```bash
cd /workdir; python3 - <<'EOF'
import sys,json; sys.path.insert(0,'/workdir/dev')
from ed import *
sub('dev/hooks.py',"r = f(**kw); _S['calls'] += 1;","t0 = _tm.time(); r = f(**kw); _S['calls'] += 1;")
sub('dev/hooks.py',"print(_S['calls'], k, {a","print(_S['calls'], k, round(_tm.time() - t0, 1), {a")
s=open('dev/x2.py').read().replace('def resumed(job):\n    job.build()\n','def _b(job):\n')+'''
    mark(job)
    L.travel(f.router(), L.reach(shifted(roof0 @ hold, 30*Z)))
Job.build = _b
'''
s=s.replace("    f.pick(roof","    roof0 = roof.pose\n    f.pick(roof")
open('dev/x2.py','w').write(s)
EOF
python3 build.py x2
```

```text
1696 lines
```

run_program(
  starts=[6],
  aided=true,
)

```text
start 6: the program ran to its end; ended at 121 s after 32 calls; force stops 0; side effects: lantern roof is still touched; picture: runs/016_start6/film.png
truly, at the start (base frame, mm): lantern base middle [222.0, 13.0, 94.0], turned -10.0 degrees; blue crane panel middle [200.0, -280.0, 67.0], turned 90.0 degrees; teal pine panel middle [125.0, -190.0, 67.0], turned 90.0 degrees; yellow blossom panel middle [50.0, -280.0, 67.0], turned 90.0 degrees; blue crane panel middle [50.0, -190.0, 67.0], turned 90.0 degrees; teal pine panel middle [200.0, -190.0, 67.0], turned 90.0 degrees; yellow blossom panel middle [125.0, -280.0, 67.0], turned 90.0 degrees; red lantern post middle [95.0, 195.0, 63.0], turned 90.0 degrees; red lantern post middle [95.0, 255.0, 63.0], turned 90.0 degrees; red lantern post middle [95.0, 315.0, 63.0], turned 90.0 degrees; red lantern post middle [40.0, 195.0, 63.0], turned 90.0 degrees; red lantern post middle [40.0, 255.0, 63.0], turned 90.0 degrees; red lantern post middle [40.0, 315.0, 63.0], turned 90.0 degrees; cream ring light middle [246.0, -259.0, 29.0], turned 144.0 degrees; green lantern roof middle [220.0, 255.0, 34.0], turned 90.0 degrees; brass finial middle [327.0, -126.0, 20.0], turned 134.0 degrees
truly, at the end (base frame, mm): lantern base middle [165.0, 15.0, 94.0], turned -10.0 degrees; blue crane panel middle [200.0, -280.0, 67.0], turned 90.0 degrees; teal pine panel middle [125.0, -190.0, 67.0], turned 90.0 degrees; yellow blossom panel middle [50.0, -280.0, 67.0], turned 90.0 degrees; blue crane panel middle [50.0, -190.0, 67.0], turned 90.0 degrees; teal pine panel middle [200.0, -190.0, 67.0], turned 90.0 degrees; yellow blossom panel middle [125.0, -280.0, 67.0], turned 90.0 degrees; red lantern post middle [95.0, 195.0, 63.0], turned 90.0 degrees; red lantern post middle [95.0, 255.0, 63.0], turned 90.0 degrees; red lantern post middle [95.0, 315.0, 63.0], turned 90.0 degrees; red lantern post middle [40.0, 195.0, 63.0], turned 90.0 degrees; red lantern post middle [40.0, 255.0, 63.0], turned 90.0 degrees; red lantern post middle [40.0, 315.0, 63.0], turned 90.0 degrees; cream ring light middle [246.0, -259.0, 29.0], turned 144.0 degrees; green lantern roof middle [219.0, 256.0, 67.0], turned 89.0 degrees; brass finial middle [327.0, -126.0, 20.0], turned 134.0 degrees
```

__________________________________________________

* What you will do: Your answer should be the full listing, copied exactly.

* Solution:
```bash
cd /workdir; python3 - <<'EOF'
import sys,json; sys.path.insert(0,'/workdir/dev')
from ed import *
sub('dev/hooks.py',"r = f(**kw); _S['calls'] += 1;","t0 = _tm.time(); r = f(**kw); _S['calls'] += 1;")
sub('dev/hooks.py',"print(_S['calls'], k, {a","print(_S['calls'], k, round(_tm.time() - t0, 1), {a")
s=open('dev/x2.py').read().replace('def resumed(job):\n    job.build()\n','def _b(job):\n')+'''
    mark(job)
    L.travel(f.router(), L.reach(shifted(roof0 @ hold, 30*Z)))
Job.build = _b
'''
s=s.replace("    f.pick(roof","    roof0 = roof.pose\n    f.pick(roof")
open('dev/x2.py','w').write(s)
EOF
python3 build.py x2
```

```text
1696 lines
```

run_program(
  starts=[6],
  aided=true,
)

```text
start 6: the program ran to its end; ended at 121 s after 32 calls; force stops 0; side effects: lantern roof is still touched; picture: runs/016_start6/film.png
truly, at the start (base frame, mm): lantern base middle [222.0, 13.0, 94.0], turned -10.0 degrees; blue crane panel middle [200.0, -280.0, 67.0], turned 90.0 degrees; teal pine panel middle [125.0, -190.0, 67.0], turned 90.0 degrees; yellow blossom panel middle [50.0, -280.0, 67.0], turned 90.0 degrees; blue crane panel middle [50.0, -190.0, 67.0], turned 90.0 degrees; teal pine panel middle [200.0, -190.0, 67.0], turned 90.0 degrees; yellow blossom panel middle [125.0, -280.0, 67.0], turned 90.0 degrees; red lantern post middle [95.0, 195.0, 63.0], turned 90.0 degrees; red lantern post middle [95.0, 255.0, 63.0], turned 90.0 degrees; red lantern post middle [95.0, 315.0, 63.0], turned 90.0 degrees; red lantern post middle [40.0, 195.0, 63.0], turned 90.0 degrees; red lantern post middle [40.0, 255.0, 63.0], turned 90.0 degrees; red lantern post middle [40.0, 315.0, 63.0], turned 90.0 degrees; cream ring light middle [246.0, -259.0, 29.0], turned 144.0 degrees; green lantern roof middle [220.0, 255.0, 34.0], turned 90.0 degrees; brass finial middle [327.0, -126.0, 20.0], turned 134.0 degrees
truly, at the end (base frame, mm): lantern base middle [165.0, 15.0, 94.0], turned -10.0 degrees; blue crane panel middle [200.0, -280.0, 67.0], turned 90.0 degrees; teal pine panel middle [125.0, -190.0, 67.0], turned 90.0 degrees; yellow blossom panel middle [50.0, -280.0, 67.0], turned 90.0 degrees; blue crane panel middle [50.0, -190.0, 67.0], turned 90.0 degrees; teal pine panel middle [200.0, -190.0, 67.0], turned 90.0 degrees; yellow blossom panel middle [125.0, -280.0, 67.0], turned 90.0 degrees; red lantern post middle [95.0, 195.0, 63.0], turned 90.0 degrees; red lantern post middle [95.0, 255.0, 63.0], turned 90.0 degrees; red lantern post middle [95.0, 315.0, 63.0], turned 90.0 degrees; red lantern post middle [40.0, 195.0, 63.0], turned 90.0 degrees; red lantern post middle [40.0, 255.0, 63.0], turned 90.0 degrees; red lantern post middle [40.0, 315.0, 63.0], turned 90.0 degrees; cream ring light middle [246.0, -259.0, 29.0], turned 144.0 degrees; green lantern roof middle [219.0, 256.0, 67.0], turned 89.0 degrees; brass finial middle [327.0, -126.0, 20.0], turned 134.0 degrees
```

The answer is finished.